China’s Monetary Policy Communication: Frameworks, Impact, and Recommendations
in: IMF Working Paper No. 18/244, 2018
Abstract
Financial markets are eager for any signal of monetary policy from the People’s Bank of China (PBC). The importance of effective monetary policy communication will only increase as China continues to liberalize its financial system and open its economy. This paper discusses the country’s unique institutional setup and empirically analyzes the impact on financial markets of the PBC’s main communication channels, including a novel communication channel. The results suggest that there has been significant progress but that PBC communication is still evolving toward the level of other major economies.
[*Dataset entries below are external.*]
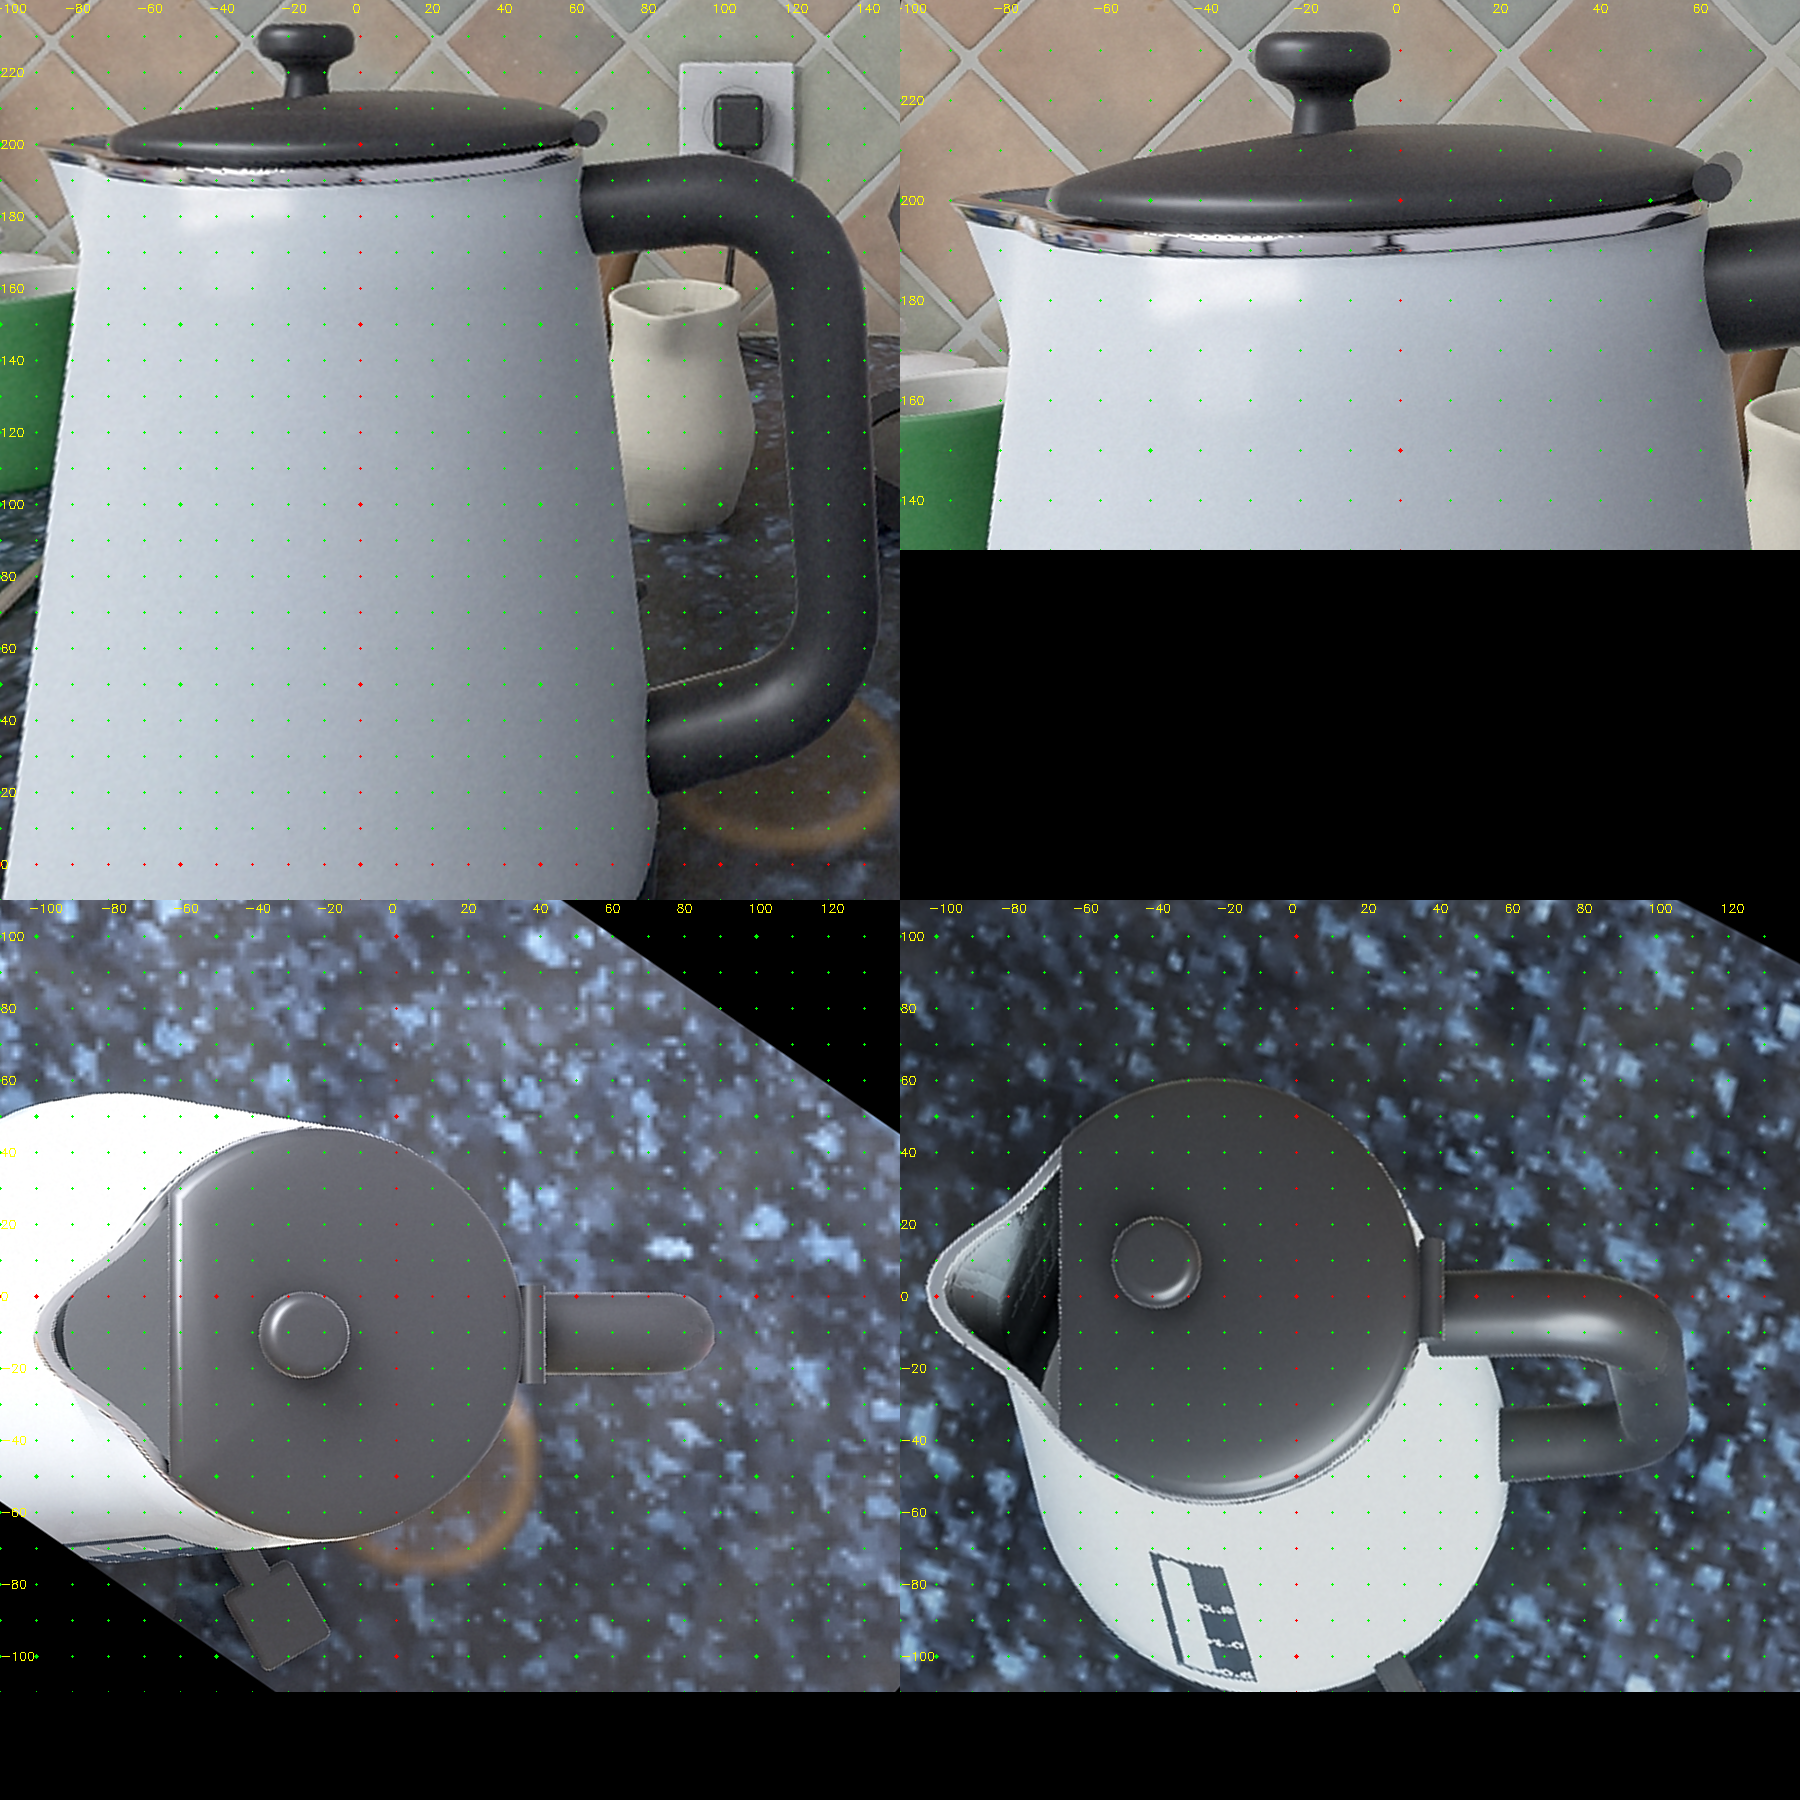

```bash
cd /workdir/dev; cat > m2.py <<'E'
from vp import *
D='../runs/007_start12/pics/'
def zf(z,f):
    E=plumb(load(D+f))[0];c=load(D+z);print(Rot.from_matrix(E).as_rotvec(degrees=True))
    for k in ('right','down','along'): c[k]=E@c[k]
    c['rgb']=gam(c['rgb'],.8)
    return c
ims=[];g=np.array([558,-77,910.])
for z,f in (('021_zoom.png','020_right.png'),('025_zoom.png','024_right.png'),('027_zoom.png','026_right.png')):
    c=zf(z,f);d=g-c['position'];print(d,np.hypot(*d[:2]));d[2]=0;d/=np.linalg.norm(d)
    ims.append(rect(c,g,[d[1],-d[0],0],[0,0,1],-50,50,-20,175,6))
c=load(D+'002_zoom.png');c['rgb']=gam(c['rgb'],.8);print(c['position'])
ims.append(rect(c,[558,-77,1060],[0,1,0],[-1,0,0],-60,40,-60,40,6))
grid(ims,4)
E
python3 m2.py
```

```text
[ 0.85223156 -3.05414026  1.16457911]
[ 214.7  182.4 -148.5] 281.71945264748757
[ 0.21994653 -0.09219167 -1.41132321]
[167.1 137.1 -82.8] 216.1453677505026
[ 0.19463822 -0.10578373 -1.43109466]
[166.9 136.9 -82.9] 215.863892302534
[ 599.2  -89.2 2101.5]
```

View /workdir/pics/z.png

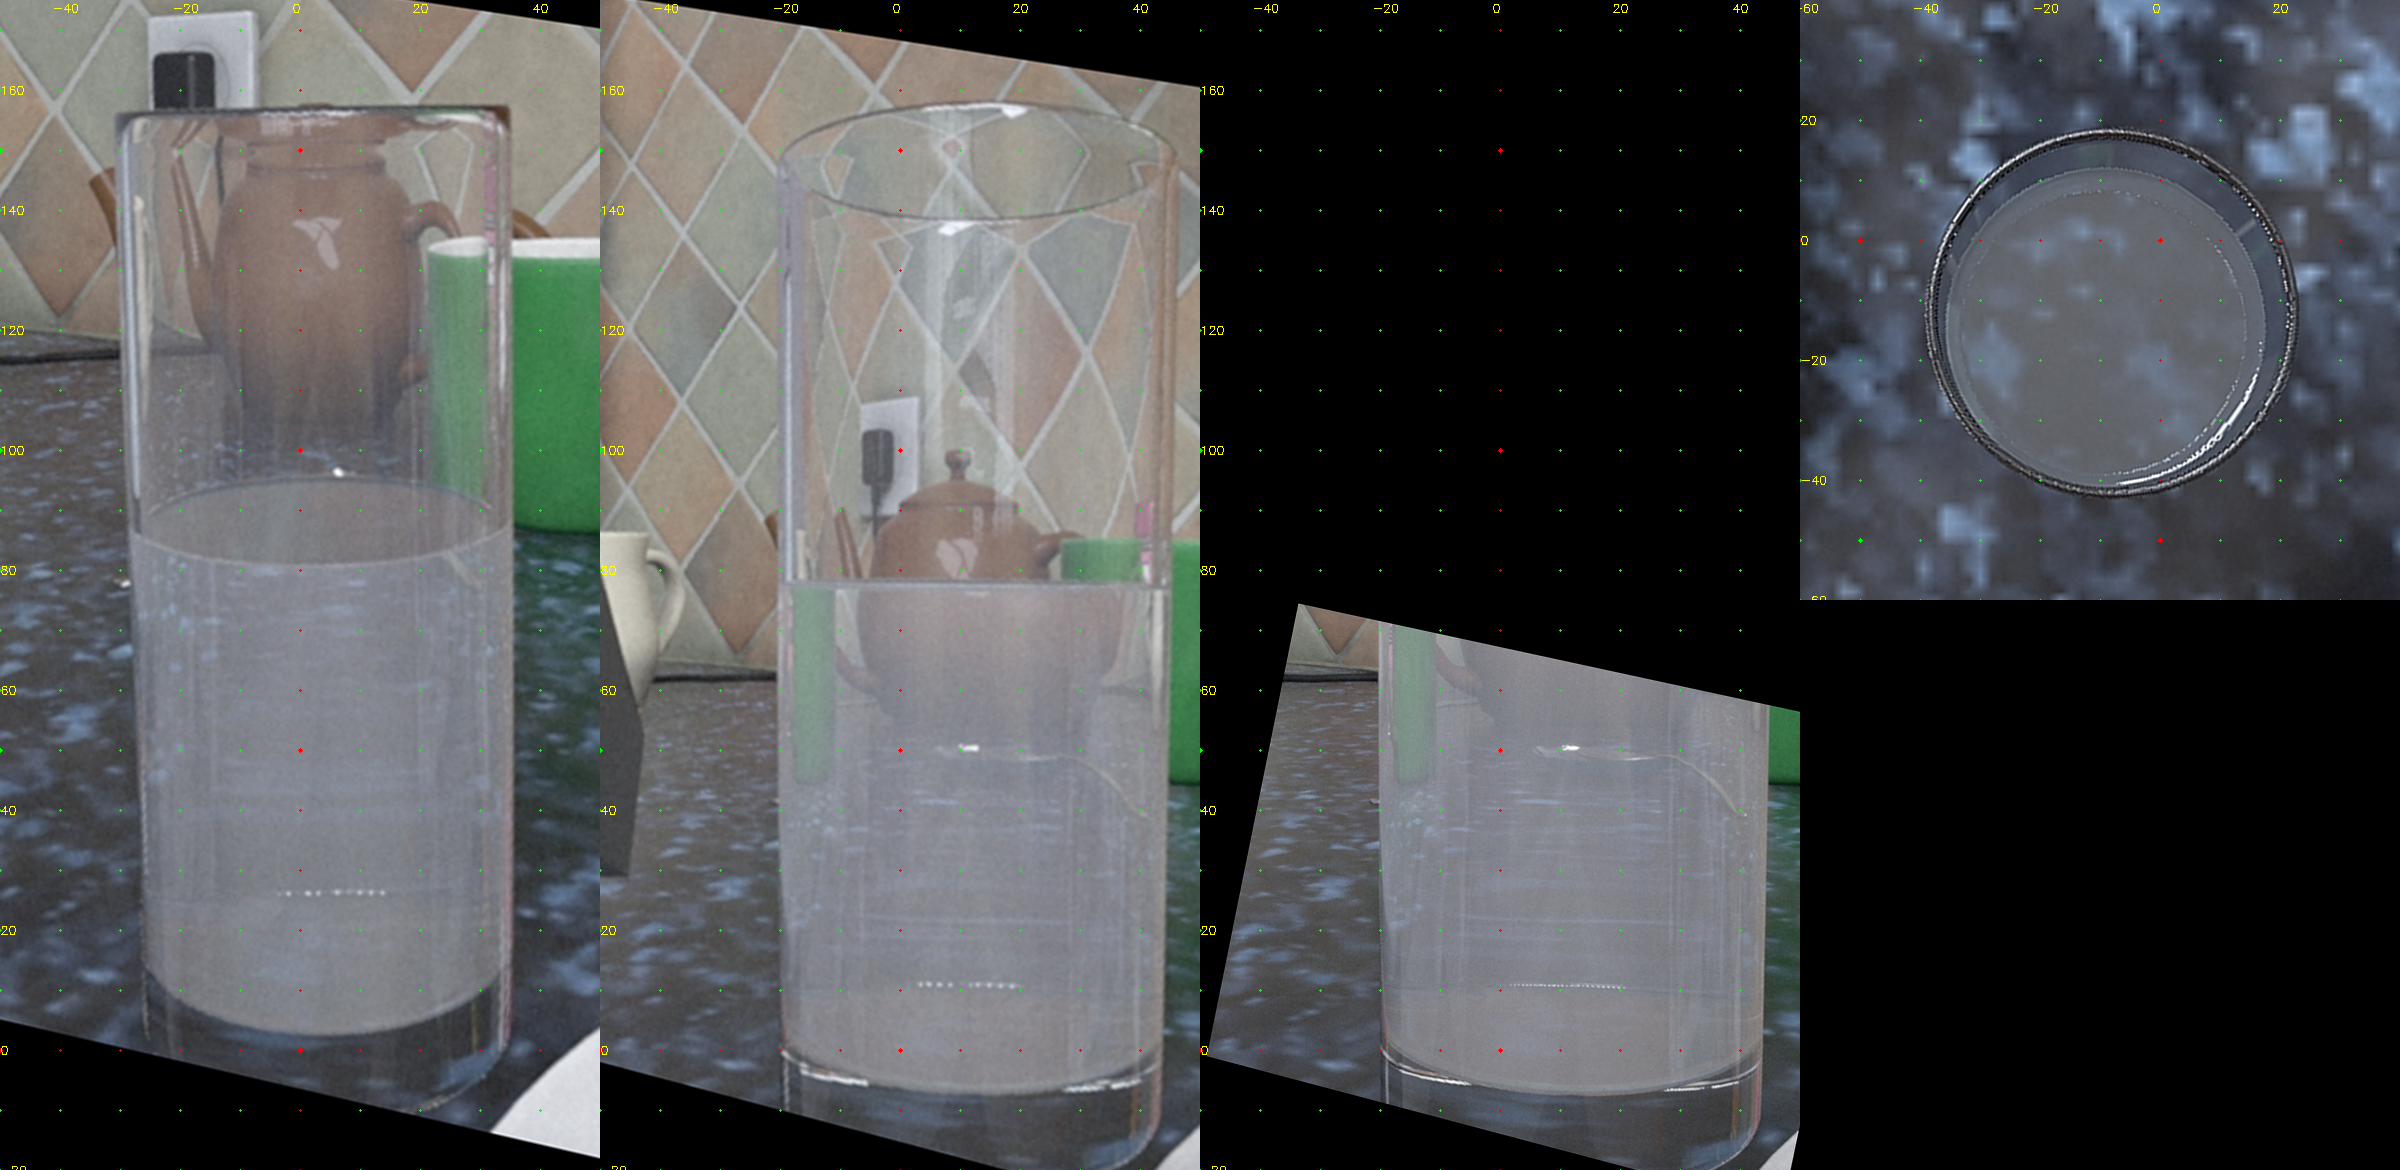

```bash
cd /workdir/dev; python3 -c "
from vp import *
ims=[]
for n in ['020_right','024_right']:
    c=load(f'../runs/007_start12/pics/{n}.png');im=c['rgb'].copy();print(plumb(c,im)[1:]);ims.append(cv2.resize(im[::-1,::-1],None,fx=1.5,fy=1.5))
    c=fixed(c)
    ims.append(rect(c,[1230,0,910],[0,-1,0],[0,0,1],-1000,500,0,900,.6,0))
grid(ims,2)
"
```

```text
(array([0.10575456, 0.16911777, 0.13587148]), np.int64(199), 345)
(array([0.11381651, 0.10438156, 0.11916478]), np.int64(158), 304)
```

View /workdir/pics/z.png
The paper recommends medium-term policy reforms and reforms that can be adopted quickly.
Within Gain, Structural Pain: Capital Account Liberalization and Economic Growth
in: New Structural Economics Working Paper No. E2018010, 2018
Abstract
This paper is the first to study the effects of capital account liberalization on structural transformation and compare the contribution of within term and structural term to economic growth. We use a 10-sector-level productivity dataset to decomposes the effects of opening capital account on within-sector productivity growth and cross-sector structural transformation. We find that opening capital account is associated with labor productivity and employment share increment in sectors with higher human capital intensity and external financial dependence, as well as non-tradable sectors. But it results in a growth-reducing structural transformation by directing labor into sectors with lower productivity. Moreover, in the ten years after capital account liberalization, the contribution share of structural transformation decreases while that of within productivity growth increases. We conclude that the relationship between capital account liberalization and economic growth is within gain and structural pain.